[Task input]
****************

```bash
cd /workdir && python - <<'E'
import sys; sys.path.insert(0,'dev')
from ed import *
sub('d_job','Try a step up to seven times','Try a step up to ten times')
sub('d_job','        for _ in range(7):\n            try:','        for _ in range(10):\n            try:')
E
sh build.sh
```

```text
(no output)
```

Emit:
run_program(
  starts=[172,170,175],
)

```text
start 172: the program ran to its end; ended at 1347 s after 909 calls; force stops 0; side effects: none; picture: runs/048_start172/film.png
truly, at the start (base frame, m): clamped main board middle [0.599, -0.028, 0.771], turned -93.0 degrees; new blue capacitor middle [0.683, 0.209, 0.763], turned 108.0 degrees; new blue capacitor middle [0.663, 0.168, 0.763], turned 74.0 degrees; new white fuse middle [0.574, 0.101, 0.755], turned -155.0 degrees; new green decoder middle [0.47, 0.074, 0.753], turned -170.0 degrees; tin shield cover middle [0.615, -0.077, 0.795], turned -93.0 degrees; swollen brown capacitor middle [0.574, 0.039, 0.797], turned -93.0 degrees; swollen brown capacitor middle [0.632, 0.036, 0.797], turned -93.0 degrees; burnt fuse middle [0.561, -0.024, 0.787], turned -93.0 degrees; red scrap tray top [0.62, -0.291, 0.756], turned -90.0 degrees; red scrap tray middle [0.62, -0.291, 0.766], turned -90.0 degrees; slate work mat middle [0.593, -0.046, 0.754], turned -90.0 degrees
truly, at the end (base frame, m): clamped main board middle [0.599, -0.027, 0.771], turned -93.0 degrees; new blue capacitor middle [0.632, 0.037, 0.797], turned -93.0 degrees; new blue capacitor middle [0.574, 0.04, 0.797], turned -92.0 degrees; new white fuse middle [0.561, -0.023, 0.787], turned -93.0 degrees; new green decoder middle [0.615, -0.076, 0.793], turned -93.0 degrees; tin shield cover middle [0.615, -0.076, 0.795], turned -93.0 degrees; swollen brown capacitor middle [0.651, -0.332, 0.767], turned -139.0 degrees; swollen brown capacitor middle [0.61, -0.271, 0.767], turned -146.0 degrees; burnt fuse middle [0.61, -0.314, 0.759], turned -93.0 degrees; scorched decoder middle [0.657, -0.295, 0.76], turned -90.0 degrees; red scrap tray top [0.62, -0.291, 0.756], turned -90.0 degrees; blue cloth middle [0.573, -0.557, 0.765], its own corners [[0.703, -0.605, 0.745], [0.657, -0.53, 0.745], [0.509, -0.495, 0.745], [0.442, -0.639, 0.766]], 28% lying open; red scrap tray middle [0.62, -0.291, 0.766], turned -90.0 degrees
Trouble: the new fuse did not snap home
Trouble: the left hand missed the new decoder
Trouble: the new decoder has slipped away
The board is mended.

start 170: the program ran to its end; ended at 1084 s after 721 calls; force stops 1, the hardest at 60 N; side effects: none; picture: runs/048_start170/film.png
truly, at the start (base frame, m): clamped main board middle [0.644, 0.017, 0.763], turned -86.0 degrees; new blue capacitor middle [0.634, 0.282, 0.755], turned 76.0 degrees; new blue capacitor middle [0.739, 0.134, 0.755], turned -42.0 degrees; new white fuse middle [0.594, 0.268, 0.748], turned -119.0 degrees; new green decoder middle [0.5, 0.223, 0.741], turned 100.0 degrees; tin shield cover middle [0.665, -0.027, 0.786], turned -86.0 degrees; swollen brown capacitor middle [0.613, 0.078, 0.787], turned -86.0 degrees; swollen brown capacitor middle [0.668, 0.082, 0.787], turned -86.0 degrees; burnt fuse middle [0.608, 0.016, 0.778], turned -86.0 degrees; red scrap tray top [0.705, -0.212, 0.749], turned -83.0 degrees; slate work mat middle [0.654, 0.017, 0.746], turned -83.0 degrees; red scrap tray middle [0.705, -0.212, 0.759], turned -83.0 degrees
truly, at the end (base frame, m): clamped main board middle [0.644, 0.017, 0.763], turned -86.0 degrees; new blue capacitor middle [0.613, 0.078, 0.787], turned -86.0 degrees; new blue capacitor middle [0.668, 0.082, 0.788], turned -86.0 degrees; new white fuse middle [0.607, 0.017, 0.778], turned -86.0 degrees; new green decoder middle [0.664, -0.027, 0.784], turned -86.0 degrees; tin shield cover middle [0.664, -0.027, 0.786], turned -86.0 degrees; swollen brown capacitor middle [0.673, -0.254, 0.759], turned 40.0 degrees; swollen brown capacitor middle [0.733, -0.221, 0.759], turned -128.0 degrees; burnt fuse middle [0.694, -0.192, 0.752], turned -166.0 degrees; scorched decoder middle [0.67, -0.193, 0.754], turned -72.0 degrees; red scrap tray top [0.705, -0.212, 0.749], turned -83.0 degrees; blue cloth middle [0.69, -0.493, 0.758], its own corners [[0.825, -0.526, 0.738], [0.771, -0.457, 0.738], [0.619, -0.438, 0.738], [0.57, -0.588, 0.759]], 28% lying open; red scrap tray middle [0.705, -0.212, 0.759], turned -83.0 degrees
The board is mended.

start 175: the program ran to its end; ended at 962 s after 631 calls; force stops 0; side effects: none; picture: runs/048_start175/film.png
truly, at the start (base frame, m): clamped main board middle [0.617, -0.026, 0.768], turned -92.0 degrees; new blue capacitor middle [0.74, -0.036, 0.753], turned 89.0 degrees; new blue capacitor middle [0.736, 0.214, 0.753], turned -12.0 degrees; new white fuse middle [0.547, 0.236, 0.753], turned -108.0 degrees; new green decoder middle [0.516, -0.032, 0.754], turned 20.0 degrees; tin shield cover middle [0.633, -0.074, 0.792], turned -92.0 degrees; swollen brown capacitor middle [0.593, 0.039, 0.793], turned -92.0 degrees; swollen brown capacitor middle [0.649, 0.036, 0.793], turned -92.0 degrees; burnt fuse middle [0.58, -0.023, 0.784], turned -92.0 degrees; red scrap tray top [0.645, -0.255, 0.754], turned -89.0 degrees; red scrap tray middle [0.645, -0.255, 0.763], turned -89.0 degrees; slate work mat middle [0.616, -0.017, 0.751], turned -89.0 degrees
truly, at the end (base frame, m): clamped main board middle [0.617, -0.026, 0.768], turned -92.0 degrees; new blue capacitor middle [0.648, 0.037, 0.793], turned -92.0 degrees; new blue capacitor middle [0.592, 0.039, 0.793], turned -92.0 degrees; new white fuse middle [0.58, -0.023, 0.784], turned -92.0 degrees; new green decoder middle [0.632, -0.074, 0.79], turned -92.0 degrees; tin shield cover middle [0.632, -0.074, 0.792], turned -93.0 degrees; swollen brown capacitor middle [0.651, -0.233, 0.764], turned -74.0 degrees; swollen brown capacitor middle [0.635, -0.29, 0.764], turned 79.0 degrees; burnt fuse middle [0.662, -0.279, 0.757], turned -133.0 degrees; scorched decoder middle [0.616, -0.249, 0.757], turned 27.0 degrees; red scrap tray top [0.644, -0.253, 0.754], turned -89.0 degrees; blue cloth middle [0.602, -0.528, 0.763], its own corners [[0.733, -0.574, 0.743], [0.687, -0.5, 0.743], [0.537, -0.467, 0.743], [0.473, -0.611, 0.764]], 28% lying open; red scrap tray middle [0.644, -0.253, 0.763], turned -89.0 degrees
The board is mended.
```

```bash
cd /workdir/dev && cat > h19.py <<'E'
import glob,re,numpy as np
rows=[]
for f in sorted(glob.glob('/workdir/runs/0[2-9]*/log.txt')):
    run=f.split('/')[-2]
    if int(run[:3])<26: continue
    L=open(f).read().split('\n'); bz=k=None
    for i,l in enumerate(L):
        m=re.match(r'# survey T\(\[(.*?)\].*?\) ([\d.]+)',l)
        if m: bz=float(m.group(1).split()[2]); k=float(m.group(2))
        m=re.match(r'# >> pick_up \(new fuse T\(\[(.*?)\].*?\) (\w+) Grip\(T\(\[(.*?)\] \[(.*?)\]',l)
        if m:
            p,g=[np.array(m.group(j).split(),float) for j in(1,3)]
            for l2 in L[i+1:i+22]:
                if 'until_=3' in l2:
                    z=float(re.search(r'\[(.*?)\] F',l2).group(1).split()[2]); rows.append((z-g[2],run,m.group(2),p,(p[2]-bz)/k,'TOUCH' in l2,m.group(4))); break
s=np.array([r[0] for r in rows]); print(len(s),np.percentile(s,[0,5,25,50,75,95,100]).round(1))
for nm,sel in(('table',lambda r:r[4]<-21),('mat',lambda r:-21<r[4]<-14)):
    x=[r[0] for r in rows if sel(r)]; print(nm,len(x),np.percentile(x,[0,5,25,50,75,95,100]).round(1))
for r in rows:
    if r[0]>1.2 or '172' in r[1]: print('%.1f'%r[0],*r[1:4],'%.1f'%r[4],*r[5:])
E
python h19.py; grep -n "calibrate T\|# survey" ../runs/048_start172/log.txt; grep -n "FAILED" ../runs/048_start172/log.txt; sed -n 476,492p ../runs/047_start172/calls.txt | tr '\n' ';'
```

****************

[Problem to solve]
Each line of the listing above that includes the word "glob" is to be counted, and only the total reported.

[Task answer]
2